26 October 2021
Below is a summary of Françoise Forette's presentation at the conference: "Make France a fully-fledged society" on 26 October 2021, which demonstrated how much the maintenance in activity, professional or otherwise, is beneficial to both individuals and society.
Medical literature is teeming with publications on the beneficial action on health and longevity of all forms of activity: productive activities for society (paid or voluntary), leisure activities, physical or sports activities, intellectual activity, domestic or artistic activities. All have given rise to numerous studies.
All forms of activity reduce mortality, increase healthy life expectancy, improve and maintain cognitive functions, but professional activity deserves a special mention.
A study by ILC-France and INSERM, published in 2014, confirmed the beneficial effect of prolonging professional activity on cognitive health. By combining the health and retirement data of 400,000 retirees from the RSI (a social security scheme for the self-employed), this work showed that delaying retirement by 5 years, for example from 60 to 65, can decrease the incidence of dementia by 15%.
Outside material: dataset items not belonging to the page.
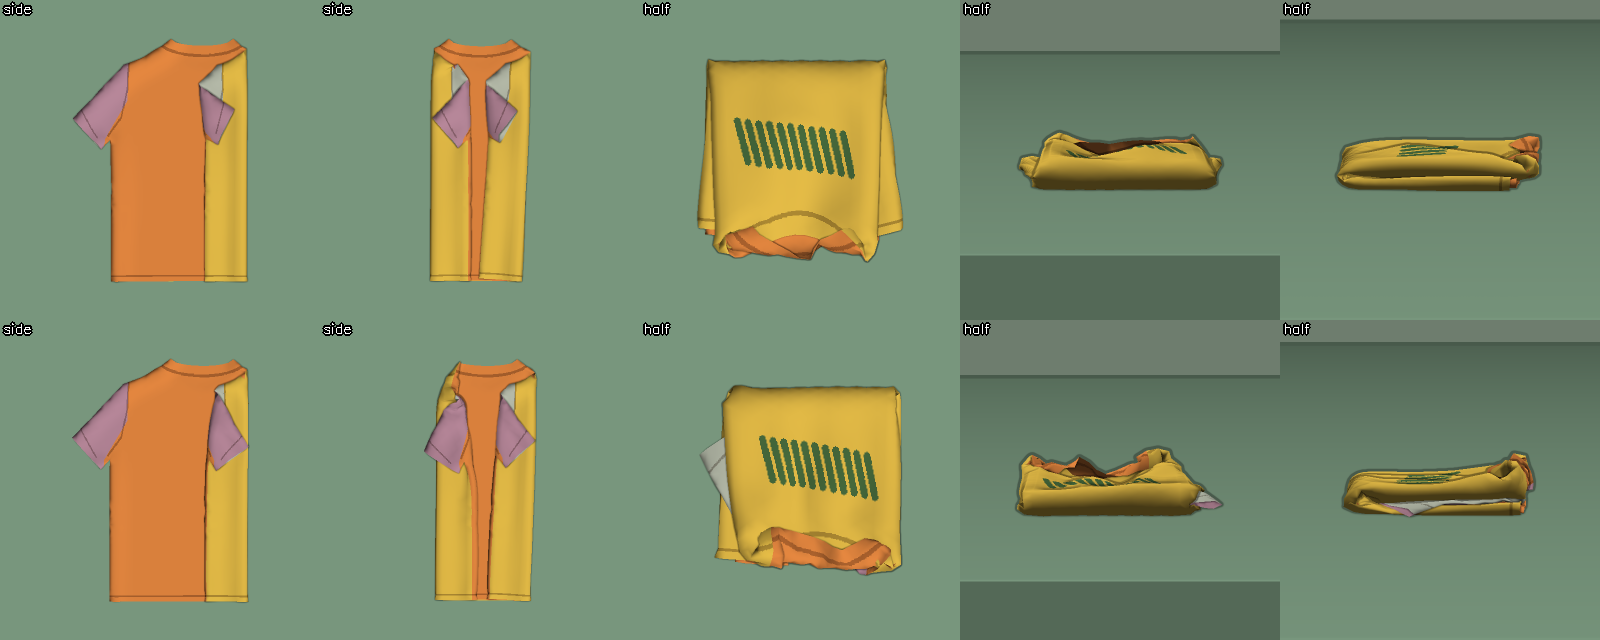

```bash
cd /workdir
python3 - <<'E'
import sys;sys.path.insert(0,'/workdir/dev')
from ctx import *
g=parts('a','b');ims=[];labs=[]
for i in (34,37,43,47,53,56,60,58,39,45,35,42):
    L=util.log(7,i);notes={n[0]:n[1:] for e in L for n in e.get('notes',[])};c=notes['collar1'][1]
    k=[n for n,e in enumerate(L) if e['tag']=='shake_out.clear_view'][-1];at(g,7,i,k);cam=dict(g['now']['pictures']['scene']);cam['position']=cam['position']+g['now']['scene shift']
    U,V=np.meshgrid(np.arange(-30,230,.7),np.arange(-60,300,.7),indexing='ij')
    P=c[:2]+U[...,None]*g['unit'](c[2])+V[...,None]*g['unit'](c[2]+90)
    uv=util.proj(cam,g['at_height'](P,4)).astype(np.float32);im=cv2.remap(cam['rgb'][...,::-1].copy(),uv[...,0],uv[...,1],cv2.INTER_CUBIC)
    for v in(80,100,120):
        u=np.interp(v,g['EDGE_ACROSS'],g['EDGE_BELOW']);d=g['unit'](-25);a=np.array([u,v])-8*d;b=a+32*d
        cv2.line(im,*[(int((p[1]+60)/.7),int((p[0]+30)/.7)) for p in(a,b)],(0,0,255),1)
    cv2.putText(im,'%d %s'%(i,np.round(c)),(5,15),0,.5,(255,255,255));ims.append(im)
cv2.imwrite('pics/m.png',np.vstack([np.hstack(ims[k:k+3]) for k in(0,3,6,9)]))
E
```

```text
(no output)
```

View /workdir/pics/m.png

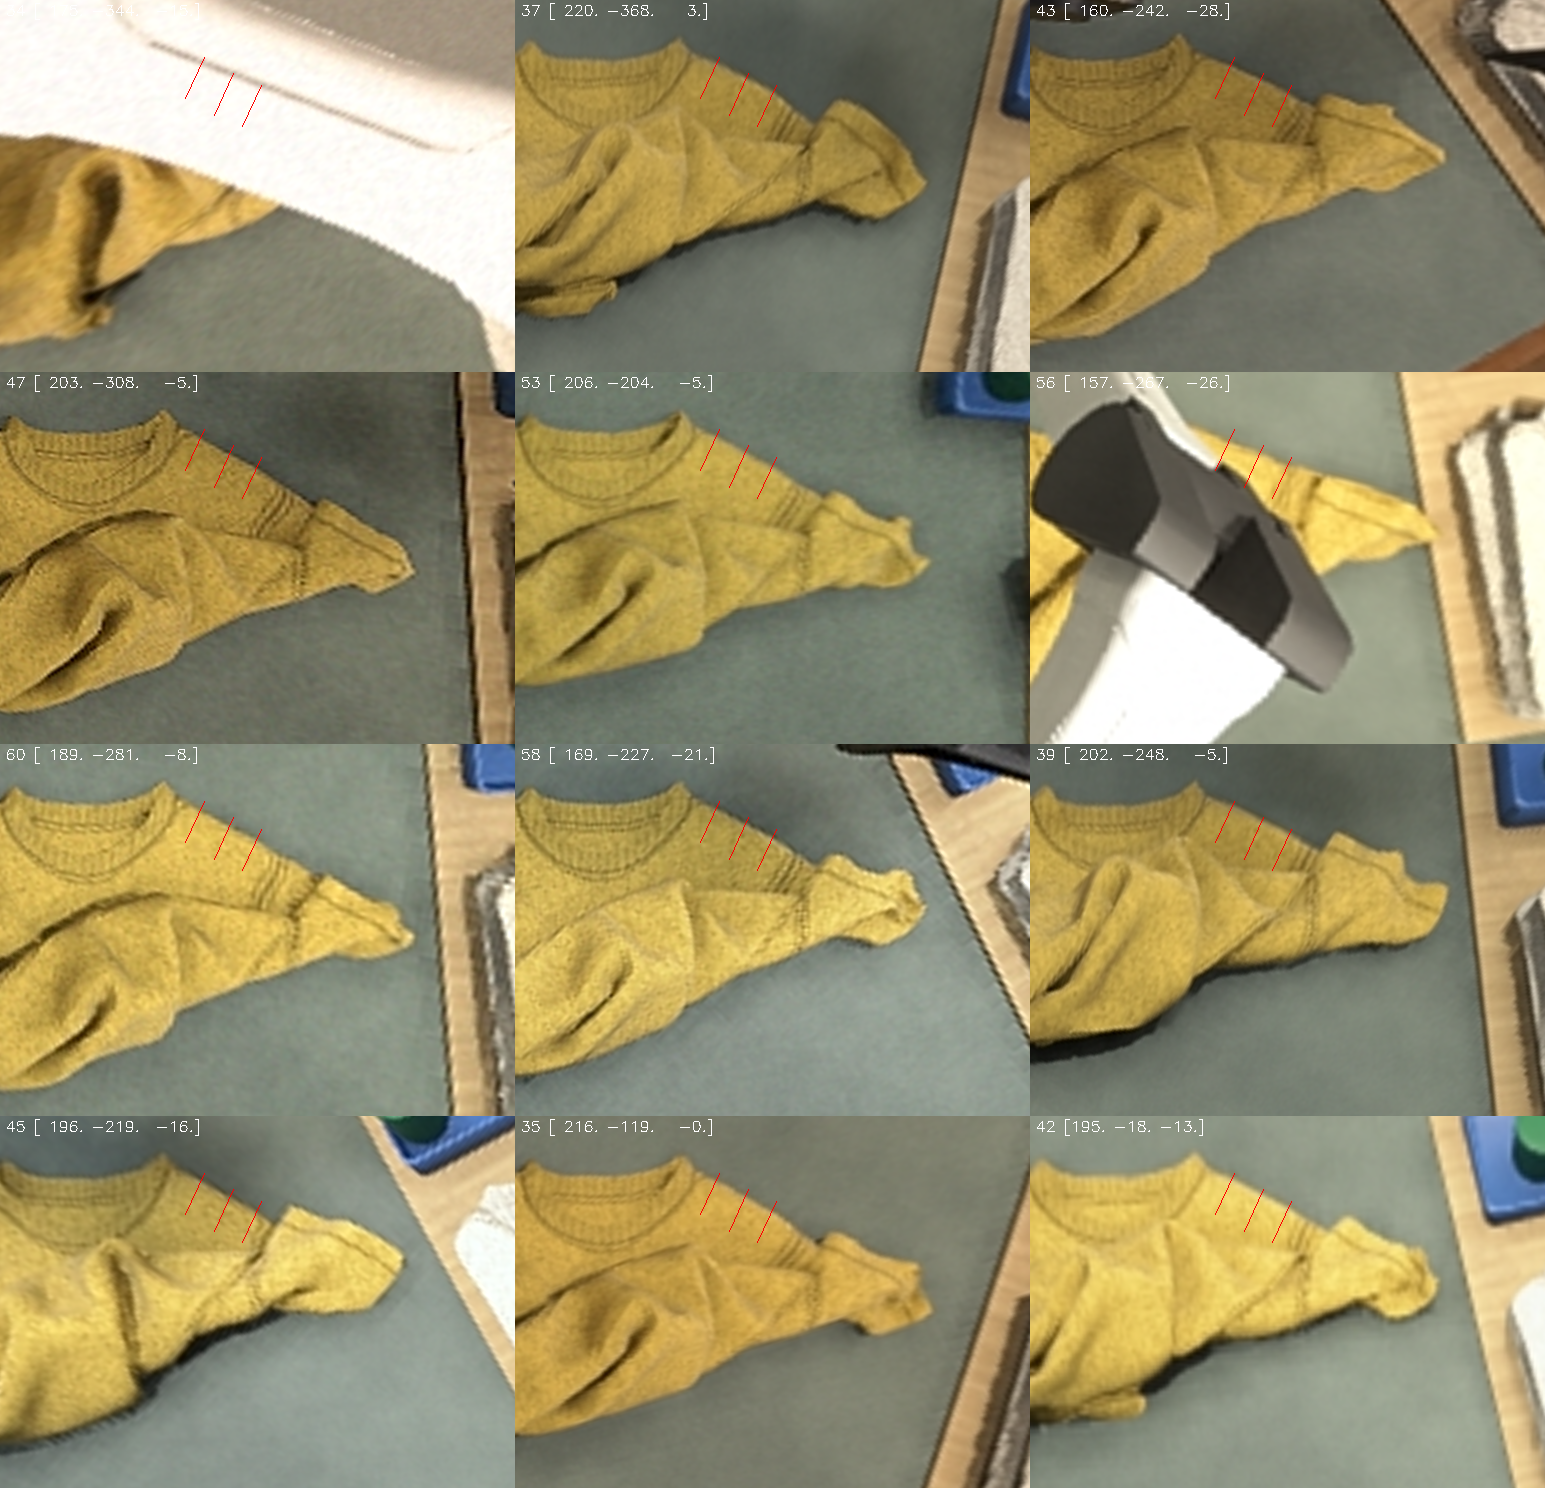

Two longitudinal studies have focused on this area, among others:
- The SHARE study (Survey of Health, Aging and Retirement in Europe): 80,000 Europeans from 20 countries monitored every two years since 2004 by health, economic, (wealth, pensions, jobs) and sociological (families, entourage, aids, leisure activities) parameters.
- The HRS study (Health and Retirement Study): 20,000 Americans over 50 years of age followed since 1992 on the same type of parameters.
The SHARE study and the HRS study, although carried out in different continents, showed a significant and quantitatively comparable deleterious effect of retirement on cognitive functions when another activity is not resumed.
The SHARE study was able to quantify this. If we take as a reference the cognitive score of a person in professional activity, being retired for 10 years or more decreases this score by two. But if you actively take care of your family, your grandchildren, maintain social relations with your friends, help your neighbors, belong to a sports, artistic or other club, take part in an activity (political, union, municipal, volunteer in the city) this score doubles. Undertaking training or learning a foreign language can even triple it.
All activities increase the cognitive reserve that is built up from an early age and increases throughout life when the brain is stimulated through neuroplasticity. This allows the brain to strengthen and form new connections between neurons and to produce morphological changes with, for example, an increase in the volume of the hippocampus involved in memory mechanisms.
Another longitudinal study, the English Longitudinal Study on Aging (ELSA), began in 2003. It showed that the transition to retirement can lead to a loss of social group membership. This loss of social relationships when one does not undertake a new activity leads to an increase in mortality, a decrease in the quality of life, and a feeling of “depressogenic” uselessness. Mortality is 3 times higher among people who lose two social groups to which they belonged before retirement, compared to people who keep them or people who join two new circles.
A meta-analysis of four major American longitudinal studies (AddHealth, HRS, MIDUS, NSHAP) sought to determine the influence of social relationships formed during activities on the incidence of a number of risk factors for chronic diseases. Lack of social integration is significantly negatively correlated with high blood pressure, waist circumference, overweight, and biological stigmas of inflammation at all ages. However, social isolation is a major risk of retirement.
All the studies show that engagement in social activities, paid or unpaid, sports, artistic, political, union that allow integration into society have an impact not only on health, but on the quality of life, utility, and belonging. They generate optimism which is protective, especially against cardiovascular disease. Clearly, this is a strong scientific basis for promoting effective prevention that will promote healthy and productive longevity.
The icing on the cake for economists. In France, volunteering for over 50s represents 1.3% of GDP, senior workers 12%.